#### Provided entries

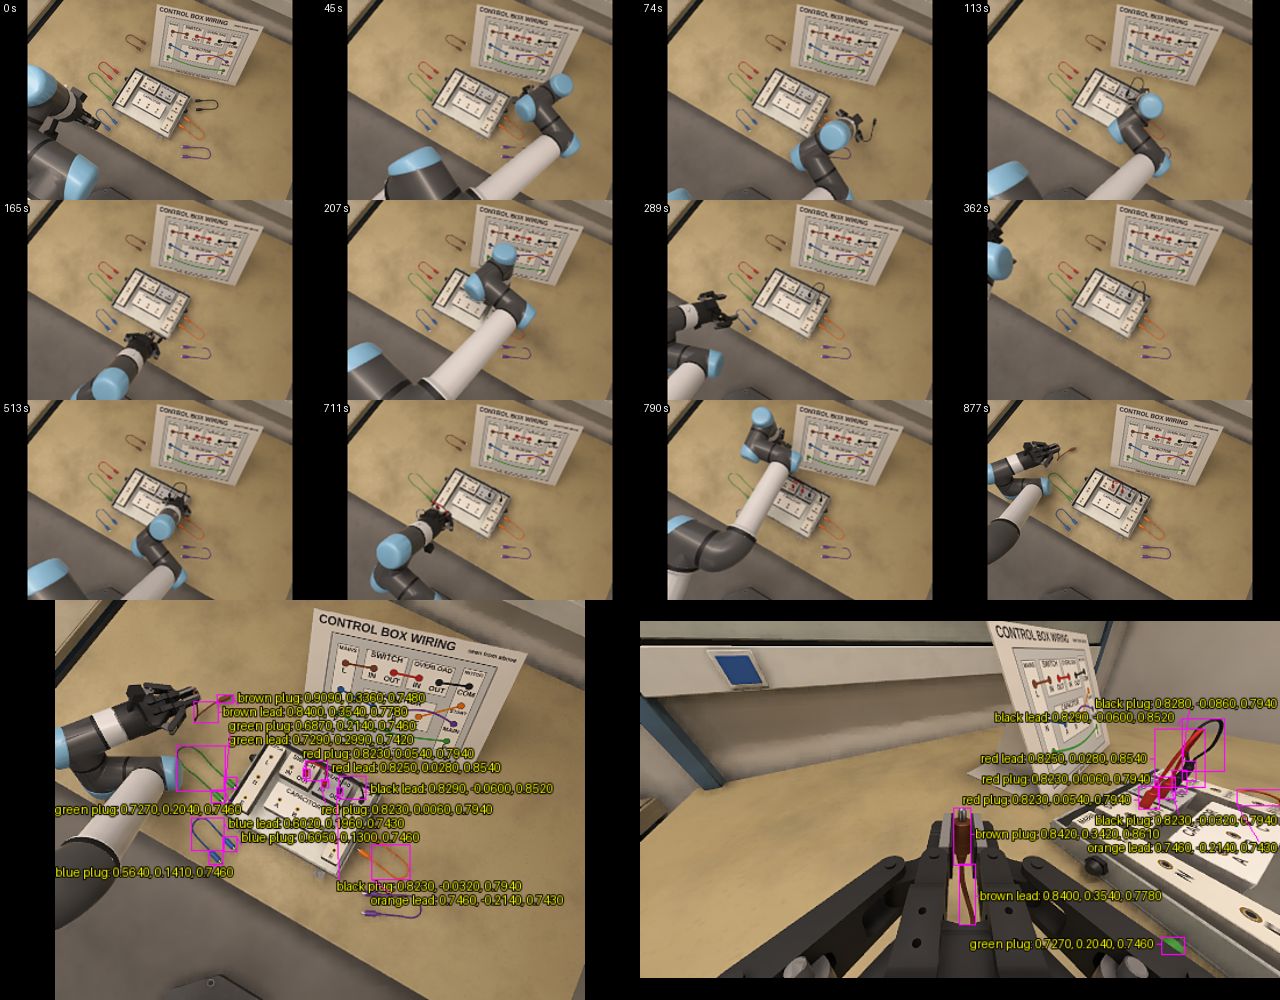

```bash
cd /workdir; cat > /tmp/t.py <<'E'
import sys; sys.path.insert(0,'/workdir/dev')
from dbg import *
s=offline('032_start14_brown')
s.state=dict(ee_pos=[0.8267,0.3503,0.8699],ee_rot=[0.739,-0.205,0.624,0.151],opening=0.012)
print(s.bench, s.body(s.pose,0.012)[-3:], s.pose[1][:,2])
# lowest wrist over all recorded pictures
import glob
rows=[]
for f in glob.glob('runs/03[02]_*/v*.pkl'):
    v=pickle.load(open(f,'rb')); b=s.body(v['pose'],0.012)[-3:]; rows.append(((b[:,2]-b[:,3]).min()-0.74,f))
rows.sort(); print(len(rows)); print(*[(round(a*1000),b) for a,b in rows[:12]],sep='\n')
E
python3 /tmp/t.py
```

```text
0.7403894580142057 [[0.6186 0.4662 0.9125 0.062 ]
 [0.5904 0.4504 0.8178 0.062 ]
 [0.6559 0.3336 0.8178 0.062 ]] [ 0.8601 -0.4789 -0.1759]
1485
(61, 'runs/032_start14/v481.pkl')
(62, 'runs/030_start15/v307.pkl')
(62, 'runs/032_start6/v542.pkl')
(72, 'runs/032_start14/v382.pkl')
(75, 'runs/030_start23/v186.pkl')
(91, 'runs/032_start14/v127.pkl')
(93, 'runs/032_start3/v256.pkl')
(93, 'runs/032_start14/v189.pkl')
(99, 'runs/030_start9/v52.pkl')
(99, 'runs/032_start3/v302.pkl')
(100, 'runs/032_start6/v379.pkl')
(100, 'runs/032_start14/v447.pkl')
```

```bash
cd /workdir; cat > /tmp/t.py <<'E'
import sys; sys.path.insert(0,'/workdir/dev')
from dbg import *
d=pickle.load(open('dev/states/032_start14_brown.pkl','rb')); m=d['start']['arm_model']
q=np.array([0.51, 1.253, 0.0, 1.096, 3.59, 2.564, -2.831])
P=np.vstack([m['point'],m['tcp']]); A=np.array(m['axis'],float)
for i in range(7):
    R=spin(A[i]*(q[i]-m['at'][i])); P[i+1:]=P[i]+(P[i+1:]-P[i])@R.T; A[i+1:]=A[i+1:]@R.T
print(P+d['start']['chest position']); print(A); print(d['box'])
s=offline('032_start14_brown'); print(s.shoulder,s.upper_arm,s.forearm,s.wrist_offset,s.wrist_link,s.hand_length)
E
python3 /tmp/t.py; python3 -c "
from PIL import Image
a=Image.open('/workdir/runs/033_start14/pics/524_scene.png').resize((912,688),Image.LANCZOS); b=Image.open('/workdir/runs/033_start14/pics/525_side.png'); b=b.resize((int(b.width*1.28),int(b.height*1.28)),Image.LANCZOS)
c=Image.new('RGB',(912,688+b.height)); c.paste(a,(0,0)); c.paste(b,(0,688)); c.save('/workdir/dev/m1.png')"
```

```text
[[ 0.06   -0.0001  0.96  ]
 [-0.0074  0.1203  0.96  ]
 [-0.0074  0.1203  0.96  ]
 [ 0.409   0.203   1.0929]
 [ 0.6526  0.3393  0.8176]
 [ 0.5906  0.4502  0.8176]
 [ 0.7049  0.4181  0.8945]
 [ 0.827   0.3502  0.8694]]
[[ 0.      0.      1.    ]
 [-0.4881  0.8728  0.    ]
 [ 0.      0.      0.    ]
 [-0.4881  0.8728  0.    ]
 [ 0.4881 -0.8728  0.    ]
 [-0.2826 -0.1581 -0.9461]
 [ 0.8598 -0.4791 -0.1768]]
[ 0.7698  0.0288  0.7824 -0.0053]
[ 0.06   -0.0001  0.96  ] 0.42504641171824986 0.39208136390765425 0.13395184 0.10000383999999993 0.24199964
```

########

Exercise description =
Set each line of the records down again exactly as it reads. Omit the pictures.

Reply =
```bash
cd /workdir; cat > /tmp/t.py <<'E'
import sys; sys.path.insert(0,'/workdir/dev')
from dbg import *
s=offline('032_start14_brown')
s.state=dict(ee_pos=[0.8267,0.3503,0.8699],ee_rot=[0.739,-0.205,0.624,0.151],opening=0.012)
print(s.bench, s.body(s.pose,0.012)[-3:], s.pose[1][:,2])
# lowest wrist over all recorded pictures
import glob
rows=[]
for f in glob.glob('runs/03[02]_*/v*.pkl'):
    v=pickle.load(open(f,'rb')); b=s.body(v['pose'],0.012)[-3:]; rows.append(((b[:,2]-b[:,3]).min()-0.74,f))
rows.sort(); print(len(rows)); print(*[(round(a*1000),b) for a,b in rows[:12]],sep='\n')
E
python3 /tmp/t.py
```

```text
0.7403894580142057 [[0.6186 0.4662 0.9125 0.062 ]
 [0.5904 0.4504 0.8178 0.062 ]
 [0.6559 0.3336 0.8178 0.062 ]] [ 0.8601 -0.4789 -0.1759]
1485
(61, 'runs/032_start14/v481.pkl')
(62, 'runs/030_start15/v307.pkl')
(62, 'runs/032_start6/v542.pkl')
(72, 'runs/032_start14/v382.pkl')
(75, 'runs/030_start23/v186.pkl')
(91, 'runs/032_start14/v127.pkl')
(93, 'runs/032_start3/v256.pkl')
(93, 'runs/032_start14/v189.pkl')
(99, 'runs/030_start9/v52.pkl')
(99, 'runs/032_start3/v302.pkl')
(100, 'runs/032_start6/v379.pkl')
(100, 'runs/032_start14/v447.pkl')
```

```bash
cd /workdir; cat > /tmp/t.py <<'E'
import sys; sys.path.insert(0,'/workdir/dev')
from dbg import *
d=pickle.load(open('dev/states/032_start14_brown.pkl','rb')); m=d['start']['arm_model']
q=np.array([0.51, 1.253, 0.0, 1.096, 3.59, 2.564, -2.831])
P=np.vstack([m['point'],m['tcp']]); A=np.array(m['axis'],float)
for i in range(7):
    R=spin(A[i]*(q[i]-m['at'][i])); P[i+1:]=P[i]+(P[i+1:]-P[i])@R.T; A[i+1:]=A[i+1:]@R.T
print(P+d['start']['chest position']); print(A); print(d['box'])
s=offline('032_start14_brown'); print(s.shoulder,s.upper_arm,s.forearm,s.wrist_offset,s.wrist_link,s.hand_length)
E
python3 /tmp/t.py; python3 -c "
from PIL import Image
a=Image.open('/workdir/runs/033_start14/pics/524_scene.png').resize((912,688),Image.LANCZOS); b=Image.open('/workdir/runs/033_start14/pics/525_side.png'); b=b.resize((int(b.width*1.28),int(b.height*1.28)),Image.LANCZOS)
c=Image.new('RGB',(912,688+b.height)); c.paste(a,(0,0)); c.paste(b,(0,688)); c.save('/workdir/dev/m1.png')"
```

```text
[[ 0.06   -0.0001  0.96  ]
 [-0.0074  0.1203  0.96  ]
 [-0.0074  0.1203  0.96  ]
 [ 0.409   0.203   1.0929]
 [ 0.6526  0.3393  0.8176]
 [ 0.5906  0.4502  0.8176]
 [ 0.7049  0.4181  0.8945]
 [ 0.827   0.3502  0.8694]]
[[ 0.      0.      1.    ]
 [-0.4881  0.8728  0.    ]
 [ 0.      0.      0.    ]
 [-0.4881  0.8728  0.    ]
 [ 0.4881 -0.8728  0.    ]
 [-0.2826 -0.1581 -0.9461]
 [ 0.8598 -0.4791 -0.1768]]
[ 0.7698  0.0288  0.7824 -0.0053]
[ 0.06   -0.0001  0.96  ] 0.42504641171824986 0.39208136390765425 0.13395184 0.10000383999999993 0.24199964
```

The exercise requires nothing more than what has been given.